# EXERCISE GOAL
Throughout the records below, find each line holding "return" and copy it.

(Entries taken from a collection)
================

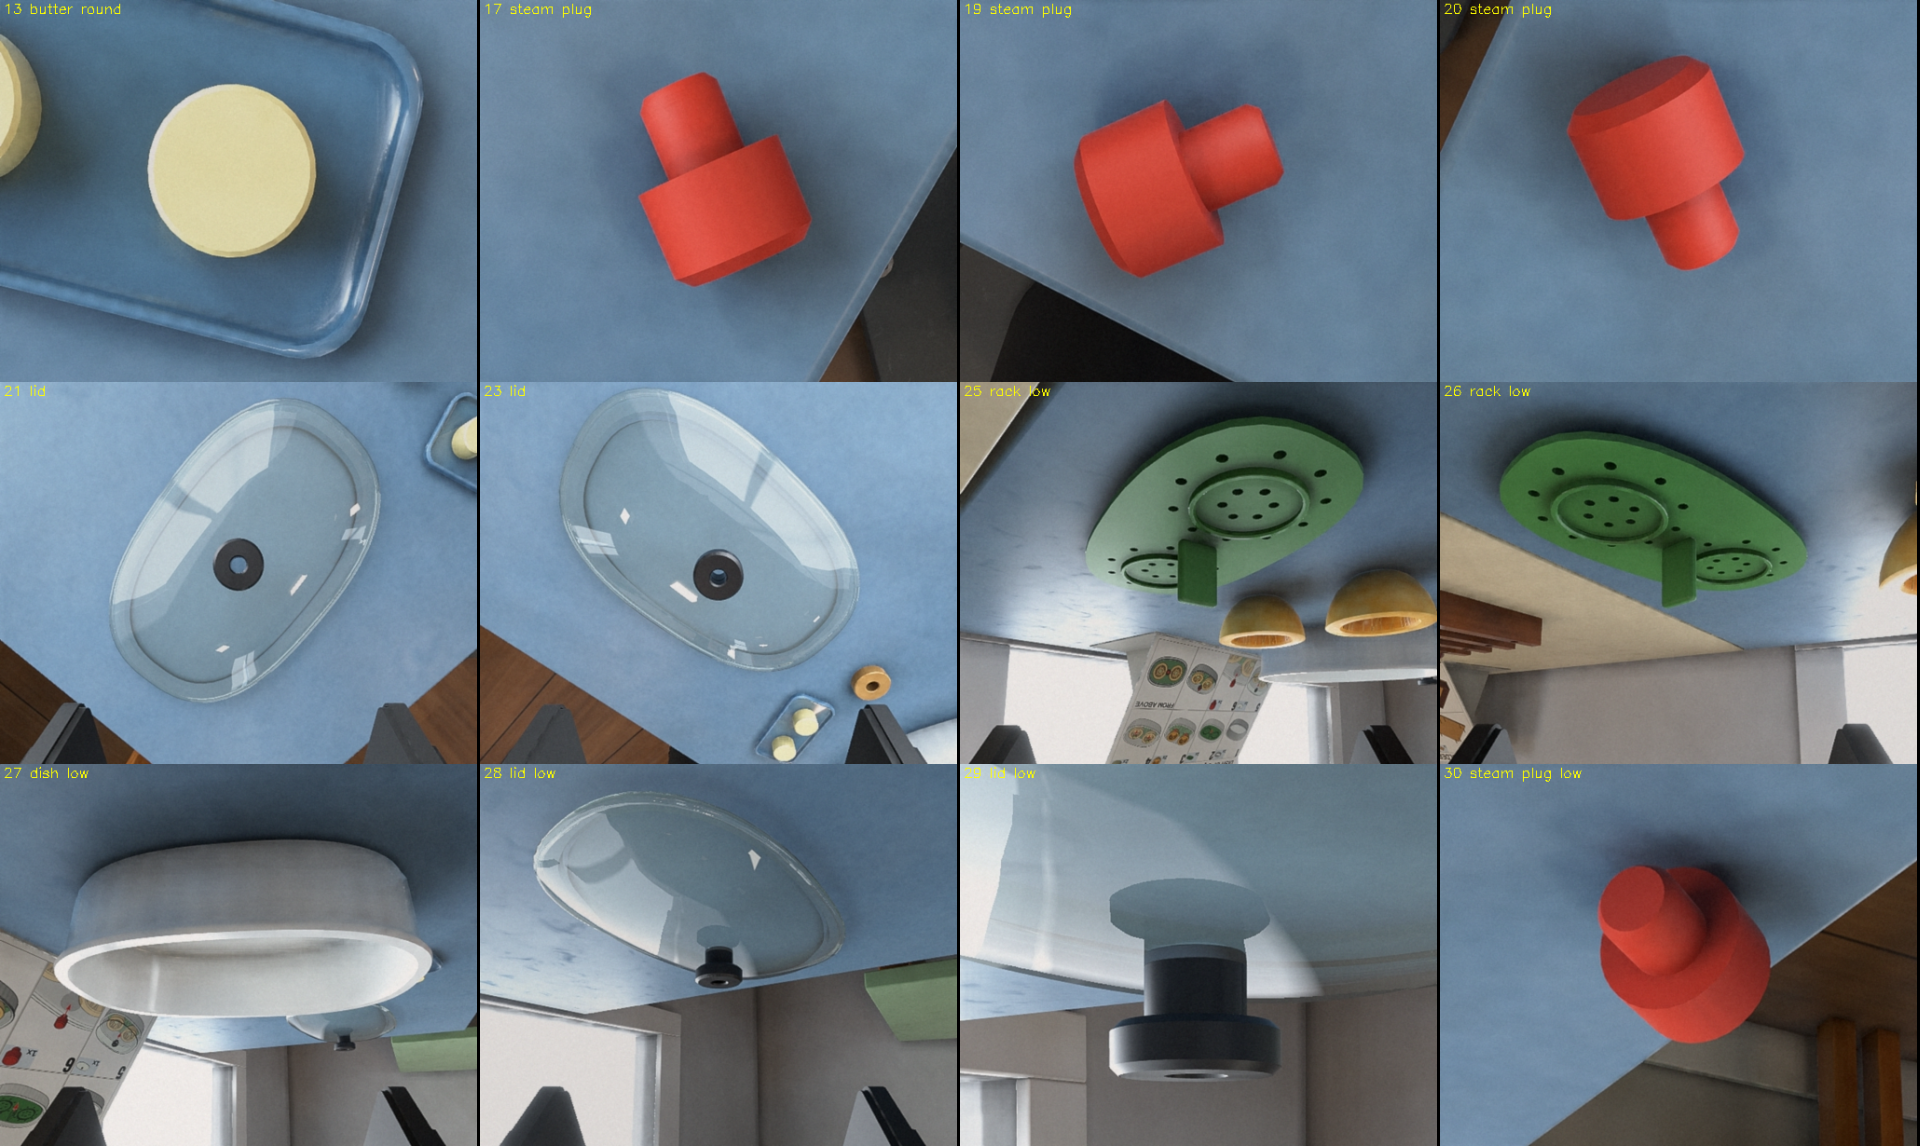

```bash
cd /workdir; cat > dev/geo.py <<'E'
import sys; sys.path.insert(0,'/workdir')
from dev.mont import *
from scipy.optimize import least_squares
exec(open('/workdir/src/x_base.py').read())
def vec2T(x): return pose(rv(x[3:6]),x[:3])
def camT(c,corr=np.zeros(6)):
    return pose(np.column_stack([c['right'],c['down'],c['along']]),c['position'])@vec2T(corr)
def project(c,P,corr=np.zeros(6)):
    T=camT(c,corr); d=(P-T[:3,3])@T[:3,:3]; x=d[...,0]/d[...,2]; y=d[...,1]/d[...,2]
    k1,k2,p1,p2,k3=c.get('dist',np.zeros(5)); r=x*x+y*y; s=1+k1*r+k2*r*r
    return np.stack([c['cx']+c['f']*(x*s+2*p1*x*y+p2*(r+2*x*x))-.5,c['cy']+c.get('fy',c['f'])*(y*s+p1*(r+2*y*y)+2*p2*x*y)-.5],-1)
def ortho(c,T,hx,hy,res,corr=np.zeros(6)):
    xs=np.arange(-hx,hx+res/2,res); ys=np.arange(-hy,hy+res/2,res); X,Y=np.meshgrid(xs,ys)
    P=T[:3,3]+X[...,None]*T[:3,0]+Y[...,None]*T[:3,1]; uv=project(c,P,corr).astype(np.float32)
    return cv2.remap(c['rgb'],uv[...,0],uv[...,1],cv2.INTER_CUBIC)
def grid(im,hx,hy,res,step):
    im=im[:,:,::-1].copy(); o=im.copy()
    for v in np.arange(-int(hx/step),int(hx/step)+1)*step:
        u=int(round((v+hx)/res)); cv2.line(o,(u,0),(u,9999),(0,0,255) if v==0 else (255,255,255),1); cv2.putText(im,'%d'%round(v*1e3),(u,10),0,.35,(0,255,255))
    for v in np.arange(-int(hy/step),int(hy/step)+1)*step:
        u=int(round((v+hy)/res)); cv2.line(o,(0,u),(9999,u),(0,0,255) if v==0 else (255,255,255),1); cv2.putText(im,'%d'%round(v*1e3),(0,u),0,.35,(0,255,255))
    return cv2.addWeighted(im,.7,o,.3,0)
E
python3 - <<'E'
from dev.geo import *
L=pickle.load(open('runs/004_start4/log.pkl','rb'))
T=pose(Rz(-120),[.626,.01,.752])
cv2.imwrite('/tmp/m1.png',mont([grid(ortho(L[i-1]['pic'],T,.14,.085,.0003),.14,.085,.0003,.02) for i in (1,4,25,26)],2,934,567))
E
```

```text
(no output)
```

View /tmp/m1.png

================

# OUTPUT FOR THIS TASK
def vec2T(x): return pose(rv(x[3:6]),x[:3])
    return pose(np.column_stack([c['right'],c['down'],c['along']]),c['position'])@vec2T(corr)
    return np.stack([c['cx']+c['f']*(x*s+2*p1*x*y+p2*(r+2*x*x))-.5,c['cy']+c.get('fy',c['f'])*(y*s+p1*(r+2*y*y)+2*p2*x*y)-.5],-1)
    return cv2.remap(c['rgb'],uv[...,0],uv[...,1],cv2.INTER_CUBIC)
    return cv2.addWeighted(im,.7,o,.3,0)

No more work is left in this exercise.